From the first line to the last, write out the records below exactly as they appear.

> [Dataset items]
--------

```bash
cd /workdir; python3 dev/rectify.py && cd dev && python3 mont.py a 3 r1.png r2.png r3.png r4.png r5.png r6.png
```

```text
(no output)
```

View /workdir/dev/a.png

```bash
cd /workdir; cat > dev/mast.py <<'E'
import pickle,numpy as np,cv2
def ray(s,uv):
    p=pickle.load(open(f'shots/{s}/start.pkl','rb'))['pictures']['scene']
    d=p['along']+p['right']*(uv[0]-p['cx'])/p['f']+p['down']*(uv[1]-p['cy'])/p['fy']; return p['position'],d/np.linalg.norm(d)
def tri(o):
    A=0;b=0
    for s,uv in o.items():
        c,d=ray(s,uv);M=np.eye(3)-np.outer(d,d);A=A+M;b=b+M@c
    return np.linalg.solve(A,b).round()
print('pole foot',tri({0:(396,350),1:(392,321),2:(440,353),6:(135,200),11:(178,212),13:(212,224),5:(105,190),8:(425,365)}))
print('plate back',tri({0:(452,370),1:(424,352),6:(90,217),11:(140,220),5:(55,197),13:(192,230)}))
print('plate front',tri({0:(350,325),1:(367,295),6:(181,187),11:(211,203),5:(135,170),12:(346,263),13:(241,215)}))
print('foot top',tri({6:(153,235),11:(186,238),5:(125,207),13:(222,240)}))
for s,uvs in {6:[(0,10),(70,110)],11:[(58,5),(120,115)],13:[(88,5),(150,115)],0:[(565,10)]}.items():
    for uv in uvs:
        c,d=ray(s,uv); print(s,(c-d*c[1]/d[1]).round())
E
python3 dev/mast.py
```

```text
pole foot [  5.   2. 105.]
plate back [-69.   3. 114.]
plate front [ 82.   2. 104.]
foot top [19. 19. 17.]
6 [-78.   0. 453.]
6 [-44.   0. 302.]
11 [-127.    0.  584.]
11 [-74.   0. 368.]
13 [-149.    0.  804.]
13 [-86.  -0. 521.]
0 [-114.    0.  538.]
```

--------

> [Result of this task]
```bash
cd /workdir; python3 dev/rectify.py && cd dev && python3 mont.py a 3 r1.png r2.png r3.png r4.png r5.png r6.png
```

```text
(no output)
```

View /workdir/dev/a.png

```bash
cd /workdir; cat > dev/mast.py <<'E'
import pickle,numpy as np,cv2
def ray(s,uv):
    p=pickle.load(open(f'shots/{s}/start.pkl','rb'))['pictures']['scene']
    d=p['along']+p['right']*(uv[0]-p['cx'])/p['f']+p['down']*(uv[1]-p['cy'])/p['fy']; return p['position'],d/np.linalg.norm(d)
def tri(o):
    A=0;b=0
    for s,uv in o.items():
        c,d=ray(s,uv);M=np.eye(3)-np.outer(d,d);A=A+M;b=b+M@c
    return np.linalg.solve(A,b).round()
print('pole foot',tri({0:(396,350),1:(392,321),2:(440,353),6:(135,200),11:(178,212),13:(212,224),5:(105,190),8:(425,365)}))
print('plate back',tri({0:(452,370),1:(424,352),6:(90,217),11:(140,220),5:(55,197),13:(192,230)}))
print('plate front',tri({0:(350,325),1:(367,295),6:(181,187),11:(211,203),5:(135,170),12:(346,263),13:(241,215)}))
print('foot top',tri({6:(153,235),11:(186,238),5:(125,207),13:(222,240)}))
for s,uvs in {6:[(0,10),(70,110)],11:[(58,5),(120,115)],13:[(88,5),(150,115)],0:[(565,10)]}.items():
    for uv in uvs:
        c,d=ray(s,uv); print(s,(c-d*c[1]/d[1]).round())
E
python3 dev/mast.py
```

```text
pole foot [  5.   2. 105.]
plate back [-69.   3. 114.]
plate front [ 82.   2. 104.]
foot top [19. 19. 17.]
6 [-78.   0. 453.]
6 [-44.   0. 302.]
11 [-127.    0.  584.]
11 [-74.   0. 368.]
13 [-149.    0.  804.]
13 [-86.  -0. 521.]
0 [-114.    0.  538.]
```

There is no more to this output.